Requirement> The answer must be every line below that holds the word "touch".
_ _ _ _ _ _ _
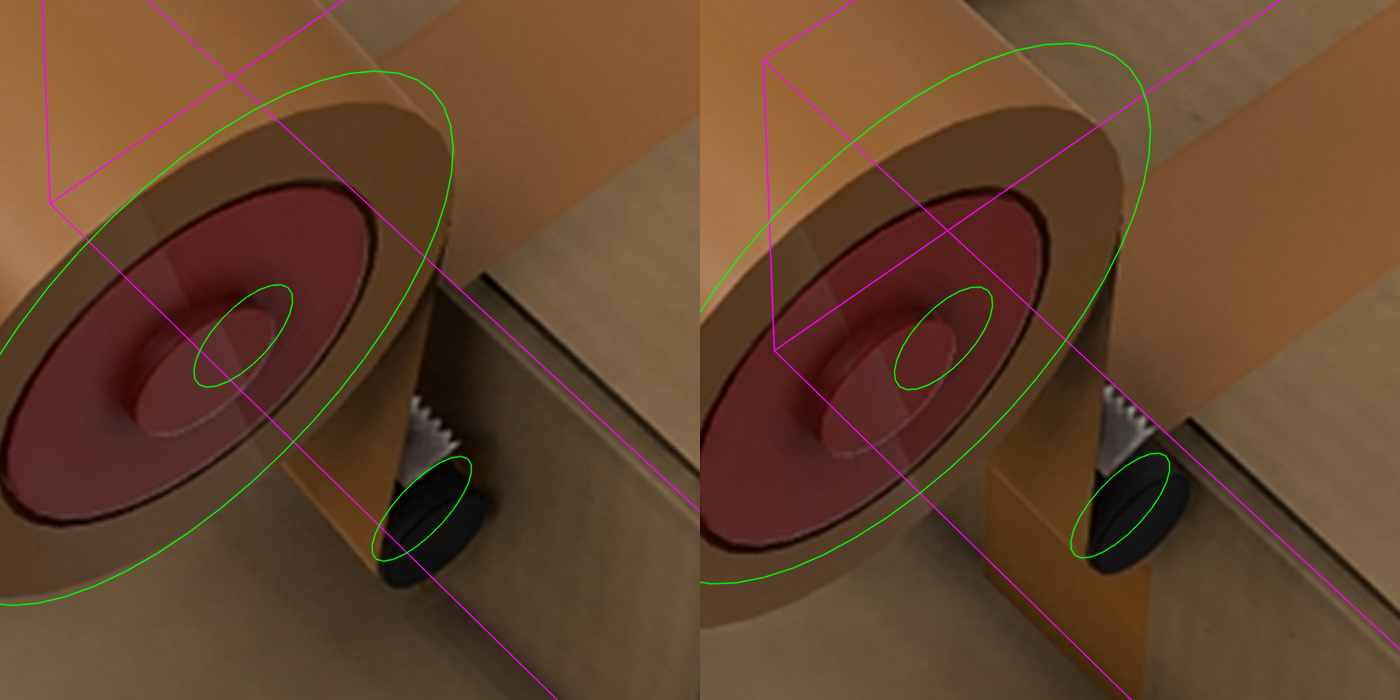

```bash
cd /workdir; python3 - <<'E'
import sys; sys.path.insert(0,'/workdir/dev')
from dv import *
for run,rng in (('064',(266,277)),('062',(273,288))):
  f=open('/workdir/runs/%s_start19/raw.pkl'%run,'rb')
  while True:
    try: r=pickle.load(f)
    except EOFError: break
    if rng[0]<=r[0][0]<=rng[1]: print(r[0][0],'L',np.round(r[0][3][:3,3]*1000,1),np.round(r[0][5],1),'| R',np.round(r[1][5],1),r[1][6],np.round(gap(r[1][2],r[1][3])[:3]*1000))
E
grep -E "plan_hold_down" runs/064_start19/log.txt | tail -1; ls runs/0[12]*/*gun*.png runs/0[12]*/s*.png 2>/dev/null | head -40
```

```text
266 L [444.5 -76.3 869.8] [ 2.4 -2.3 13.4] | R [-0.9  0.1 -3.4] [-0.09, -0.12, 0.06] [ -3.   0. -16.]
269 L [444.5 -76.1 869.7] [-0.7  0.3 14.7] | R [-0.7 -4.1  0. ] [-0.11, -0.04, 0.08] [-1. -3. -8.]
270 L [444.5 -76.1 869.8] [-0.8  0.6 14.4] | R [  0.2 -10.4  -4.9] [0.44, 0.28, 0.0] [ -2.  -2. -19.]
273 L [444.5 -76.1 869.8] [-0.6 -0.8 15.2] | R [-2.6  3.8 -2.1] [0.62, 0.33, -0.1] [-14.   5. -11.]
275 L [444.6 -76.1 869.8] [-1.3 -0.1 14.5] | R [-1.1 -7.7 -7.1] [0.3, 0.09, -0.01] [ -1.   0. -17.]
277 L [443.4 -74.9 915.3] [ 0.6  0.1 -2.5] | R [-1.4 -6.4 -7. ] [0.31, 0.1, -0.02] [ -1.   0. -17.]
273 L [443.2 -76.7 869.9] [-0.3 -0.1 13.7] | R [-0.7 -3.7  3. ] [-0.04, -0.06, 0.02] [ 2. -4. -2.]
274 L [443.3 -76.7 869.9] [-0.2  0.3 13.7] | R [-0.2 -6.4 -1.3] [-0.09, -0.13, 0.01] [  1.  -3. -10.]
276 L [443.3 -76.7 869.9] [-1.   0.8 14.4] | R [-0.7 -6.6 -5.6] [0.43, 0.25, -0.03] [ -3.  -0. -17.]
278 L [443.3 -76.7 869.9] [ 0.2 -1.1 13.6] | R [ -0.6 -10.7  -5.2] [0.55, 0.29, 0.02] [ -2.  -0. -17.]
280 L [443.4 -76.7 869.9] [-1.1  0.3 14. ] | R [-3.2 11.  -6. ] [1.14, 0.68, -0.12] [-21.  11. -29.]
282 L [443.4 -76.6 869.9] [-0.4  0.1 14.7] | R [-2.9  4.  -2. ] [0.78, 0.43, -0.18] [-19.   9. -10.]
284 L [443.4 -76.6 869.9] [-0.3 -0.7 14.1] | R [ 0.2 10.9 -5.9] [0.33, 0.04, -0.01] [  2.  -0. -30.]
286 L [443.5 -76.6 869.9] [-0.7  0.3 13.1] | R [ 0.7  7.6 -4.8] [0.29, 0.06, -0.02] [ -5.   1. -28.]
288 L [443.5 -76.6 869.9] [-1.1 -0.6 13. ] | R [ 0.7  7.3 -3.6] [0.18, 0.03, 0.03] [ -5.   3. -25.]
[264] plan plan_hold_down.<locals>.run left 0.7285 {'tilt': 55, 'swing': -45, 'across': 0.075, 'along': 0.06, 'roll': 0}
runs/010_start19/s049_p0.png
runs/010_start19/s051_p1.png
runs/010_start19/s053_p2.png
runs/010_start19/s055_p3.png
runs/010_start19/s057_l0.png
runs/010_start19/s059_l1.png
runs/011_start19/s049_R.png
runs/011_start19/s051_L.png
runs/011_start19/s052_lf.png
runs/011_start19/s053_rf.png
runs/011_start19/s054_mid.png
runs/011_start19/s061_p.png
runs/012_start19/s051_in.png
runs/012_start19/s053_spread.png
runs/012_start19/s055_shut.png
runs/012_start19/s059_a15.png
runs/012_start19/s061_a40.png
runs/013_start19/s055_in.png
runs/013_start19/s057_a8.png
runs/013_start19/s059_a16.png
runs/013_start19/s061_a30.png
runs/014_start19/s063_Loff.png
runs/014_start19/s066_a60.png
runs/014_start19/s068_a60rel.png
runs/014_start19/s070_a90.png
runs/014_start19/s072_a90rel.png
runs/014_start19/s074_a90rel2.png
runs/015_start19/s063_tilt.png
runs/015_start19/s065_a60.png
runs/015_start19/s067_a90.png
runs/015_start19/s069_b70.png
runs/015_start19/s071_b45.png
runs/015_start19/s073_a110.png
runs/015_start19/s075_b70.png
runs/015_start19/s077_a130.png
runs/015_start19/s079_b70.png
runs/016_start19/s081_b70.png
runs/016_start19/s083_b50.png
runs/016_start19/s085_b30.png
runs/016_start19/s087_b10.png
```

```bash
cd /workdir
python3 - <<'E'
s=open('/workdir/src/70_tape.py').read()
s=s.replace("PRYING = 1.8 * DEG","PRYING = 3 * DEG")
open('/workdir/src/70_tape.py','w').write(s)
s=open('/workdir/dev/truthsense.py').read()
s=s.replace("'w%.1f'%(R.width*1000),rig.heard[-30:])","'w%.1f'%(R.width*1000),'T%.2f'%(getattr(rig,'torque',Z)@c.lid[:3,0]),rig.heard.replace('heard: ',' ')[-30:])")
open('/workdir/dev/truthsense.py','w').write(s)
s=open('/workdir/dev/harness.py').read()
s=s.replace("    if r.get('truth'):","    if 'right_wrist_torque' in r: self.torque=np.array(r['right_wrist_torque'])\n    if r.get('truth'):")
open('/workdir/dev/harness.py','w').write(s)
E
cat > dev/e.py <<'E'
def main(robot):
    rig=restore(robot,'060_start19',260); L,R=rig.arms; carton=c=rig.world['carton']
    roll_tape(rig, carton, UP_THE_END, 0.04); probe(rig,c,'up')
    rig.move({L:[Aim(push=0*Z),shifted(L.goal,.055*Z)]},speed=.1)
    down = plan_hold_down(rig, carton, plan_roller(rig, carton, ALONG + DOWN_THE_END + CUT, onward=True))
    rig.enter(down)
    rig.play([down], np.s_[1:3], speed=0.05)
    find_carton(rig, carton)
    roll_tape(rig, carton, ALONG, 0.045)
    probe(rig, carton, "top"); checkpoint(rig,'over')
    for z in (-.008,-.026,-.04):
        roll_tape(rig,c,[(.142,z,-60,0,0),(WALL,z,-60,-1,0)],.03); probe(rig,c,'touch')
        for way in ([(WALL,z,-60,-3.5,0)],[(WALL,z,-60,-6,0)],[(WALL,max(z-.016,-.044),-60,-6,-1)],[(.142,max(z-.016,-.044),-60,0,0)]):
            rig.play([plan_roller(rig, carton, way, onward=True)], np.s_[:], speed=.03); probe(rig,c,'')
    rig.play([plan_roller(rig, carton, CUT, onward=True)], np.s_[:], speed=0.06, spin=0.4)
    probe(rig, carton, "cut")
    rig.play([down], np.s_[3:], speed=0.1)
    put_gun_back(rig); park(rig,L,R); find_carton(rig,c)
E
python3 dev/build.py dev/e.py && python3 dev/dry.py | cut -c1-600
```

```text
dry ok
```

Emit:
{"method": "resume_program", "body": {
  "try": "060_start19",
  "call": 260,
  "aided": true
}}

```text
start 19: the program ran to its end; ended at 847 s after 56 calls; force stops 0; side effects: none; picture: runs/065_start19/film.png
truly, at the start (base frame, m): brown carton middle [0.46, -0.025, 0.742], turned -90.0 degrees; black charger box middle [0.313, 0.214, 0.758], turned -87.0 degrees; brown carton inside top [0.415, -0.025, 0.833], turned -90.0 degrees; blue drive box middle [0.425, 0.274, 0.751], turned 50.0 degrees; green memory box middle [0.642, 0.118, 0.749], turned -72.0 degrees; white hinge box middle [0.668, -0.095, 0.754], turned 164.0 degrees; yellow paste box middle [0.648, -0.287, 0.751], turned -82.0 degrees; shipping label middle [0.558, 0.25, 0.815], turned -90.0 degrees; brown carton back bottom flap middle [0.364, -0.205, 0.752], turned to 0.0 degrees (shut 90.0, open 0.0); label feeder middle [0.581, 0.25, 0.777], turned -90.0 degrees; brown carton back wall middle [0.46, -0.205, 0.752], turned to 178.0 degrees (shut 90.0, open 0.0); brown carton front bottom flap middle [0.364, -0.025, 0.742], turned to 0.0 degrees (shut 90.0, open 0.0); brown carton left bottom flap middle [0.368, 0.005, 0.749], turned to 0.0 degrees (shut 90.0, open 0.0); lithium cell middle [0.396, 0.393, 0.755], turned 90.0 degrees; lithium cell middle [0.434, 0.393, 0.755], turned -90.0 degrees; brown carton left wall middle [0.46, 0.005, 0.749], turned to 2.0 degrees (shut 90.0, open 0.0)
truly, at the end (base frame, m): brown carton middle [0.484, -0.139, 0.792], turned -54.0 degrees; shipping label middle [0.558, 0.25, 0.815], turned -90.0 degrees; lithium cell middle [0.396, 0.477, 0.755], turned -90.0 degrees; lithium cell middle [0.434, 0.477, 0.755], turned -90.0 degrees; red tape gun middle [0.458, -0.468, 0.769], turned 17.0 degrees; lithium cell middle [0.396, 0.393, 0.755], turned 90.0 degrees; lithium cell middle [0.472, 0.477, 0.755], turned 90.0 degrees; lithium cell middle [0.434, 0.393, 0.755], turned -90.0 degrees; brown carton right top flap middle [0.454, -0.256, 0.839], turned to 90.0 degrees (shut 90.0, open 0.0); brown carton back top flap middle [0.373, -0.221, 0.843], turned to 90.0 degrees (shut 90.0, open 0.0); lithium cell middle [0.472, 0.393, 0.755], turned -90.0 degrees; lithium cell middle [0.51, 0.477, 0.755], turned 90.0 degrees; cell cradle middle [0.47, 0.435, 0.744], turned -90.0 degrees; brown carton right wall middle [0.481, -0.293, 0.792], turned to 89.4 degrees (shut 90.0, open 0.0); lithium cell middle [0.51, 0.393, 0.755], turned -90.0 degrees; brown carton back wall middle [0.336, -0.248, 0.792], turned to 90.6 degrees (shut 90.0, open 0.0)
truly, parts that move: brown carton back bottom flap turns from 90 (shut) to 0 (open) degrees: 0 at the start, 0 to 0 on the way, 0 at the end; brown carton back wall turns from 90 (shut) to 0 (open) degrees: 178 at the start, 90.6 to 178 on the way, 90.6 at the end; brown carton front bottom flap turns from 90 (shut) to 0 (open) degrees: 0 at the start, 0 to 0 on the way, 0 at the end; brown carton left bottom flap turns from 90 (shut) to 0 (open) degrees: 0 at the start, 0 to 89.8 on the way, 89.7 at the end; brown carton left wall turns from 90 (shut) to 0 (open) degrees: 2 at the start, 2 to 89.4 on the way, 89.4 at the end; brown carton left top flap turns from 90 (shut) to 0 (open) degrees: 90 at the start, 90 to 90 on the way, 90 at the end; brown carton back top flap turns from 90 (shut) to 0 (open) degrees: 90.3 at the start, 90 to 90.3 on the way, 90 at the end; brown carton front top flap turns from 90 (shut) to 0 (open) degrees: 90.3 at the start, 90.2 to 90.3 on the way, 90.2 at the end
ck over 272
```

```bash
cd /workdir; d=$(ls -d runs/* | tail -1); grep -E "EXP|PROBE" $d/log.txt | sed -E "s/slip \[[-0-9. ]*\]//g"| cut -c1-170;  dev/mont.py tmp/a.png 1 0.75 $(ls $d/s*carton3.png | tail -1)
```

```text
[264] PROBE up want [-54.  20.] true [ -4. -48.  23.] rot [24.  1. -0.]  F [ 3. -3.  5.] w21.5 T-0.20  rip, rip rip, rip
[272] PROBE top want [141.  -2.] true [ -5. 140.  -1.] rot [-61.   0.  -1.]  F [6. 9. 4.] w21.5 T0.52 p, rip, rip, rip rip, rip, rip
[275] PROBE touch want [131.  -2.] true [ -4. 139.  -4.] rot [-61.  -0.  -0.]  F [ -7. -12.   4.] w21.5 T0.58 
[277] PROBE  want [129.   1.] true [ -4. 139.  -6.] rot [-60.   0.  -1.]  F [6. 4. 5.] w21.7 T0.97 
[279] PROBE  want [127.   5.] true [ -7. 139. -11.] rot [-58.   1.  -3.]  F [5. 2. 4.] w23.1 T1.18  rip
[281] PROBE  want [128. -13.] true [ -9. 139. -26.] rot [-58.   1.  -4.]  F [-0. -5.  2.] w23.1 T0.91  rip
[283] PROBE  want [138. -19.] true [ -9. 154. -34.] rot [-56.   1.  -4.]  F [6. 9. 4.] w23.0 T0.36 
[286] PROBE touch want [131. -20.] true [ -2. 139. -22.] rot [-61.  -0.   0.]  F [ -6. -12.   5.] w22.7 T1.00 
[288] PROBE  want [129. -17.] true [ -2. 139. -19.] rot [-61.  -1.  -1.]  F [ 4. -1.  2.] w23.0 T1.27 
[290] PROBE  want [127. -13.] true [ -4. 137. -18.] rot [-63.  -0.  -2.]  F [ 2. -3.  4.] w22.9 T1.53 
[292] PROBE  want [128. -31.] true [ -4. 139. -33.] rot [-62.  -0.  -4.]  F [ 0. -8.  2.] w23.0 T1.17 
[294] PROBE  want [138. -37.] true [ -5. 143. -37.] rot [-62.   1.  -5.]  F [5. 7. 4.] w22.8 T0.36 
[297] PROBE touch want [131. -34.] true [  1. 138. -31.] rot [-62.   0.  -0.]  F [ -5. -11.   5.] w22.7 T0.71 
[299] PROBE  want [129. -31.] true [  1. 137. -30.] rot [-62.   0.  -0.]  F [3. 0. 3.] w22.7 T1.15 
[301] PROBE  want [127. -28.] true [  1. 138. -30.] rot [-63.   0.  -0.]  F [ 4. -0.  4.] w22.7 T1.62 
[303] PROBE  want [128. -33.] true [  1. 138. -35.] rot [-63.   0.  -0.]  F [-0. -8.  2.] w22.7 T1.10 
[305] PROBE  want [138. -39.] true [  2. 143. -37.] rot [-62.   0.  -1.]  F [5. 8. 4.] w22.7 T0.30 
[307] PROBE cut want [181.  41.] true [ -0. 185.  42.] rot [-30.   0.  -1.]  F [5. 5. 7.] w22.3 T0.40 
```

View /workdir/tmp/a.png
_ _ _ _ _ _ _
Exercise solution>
        roll_tape(rig,c,[(.142,z,-60,0,0),(WALL,z,-60,-1,0)],.03); probe(rig,c,'touch')
[275] PROBE touch want [131.  -2.] true [ -4. 139.  -4.] rot [-61.  -0.  -0.]  F [ -7. -12.   4.] w21.5 T0.58 
[286] PROBE touch want [131. -20.] true [ -2. 139. -22.] rot [-61.  -0.   0.]  F [ -6. -12.   5.] w22.7 T1.00 
[297] PROBE touch want [131. -34.] true [  1. 138. -31.] rot [-62.   0.  -0.]  F [ -5. -11.   5.] w22.7 T0.71 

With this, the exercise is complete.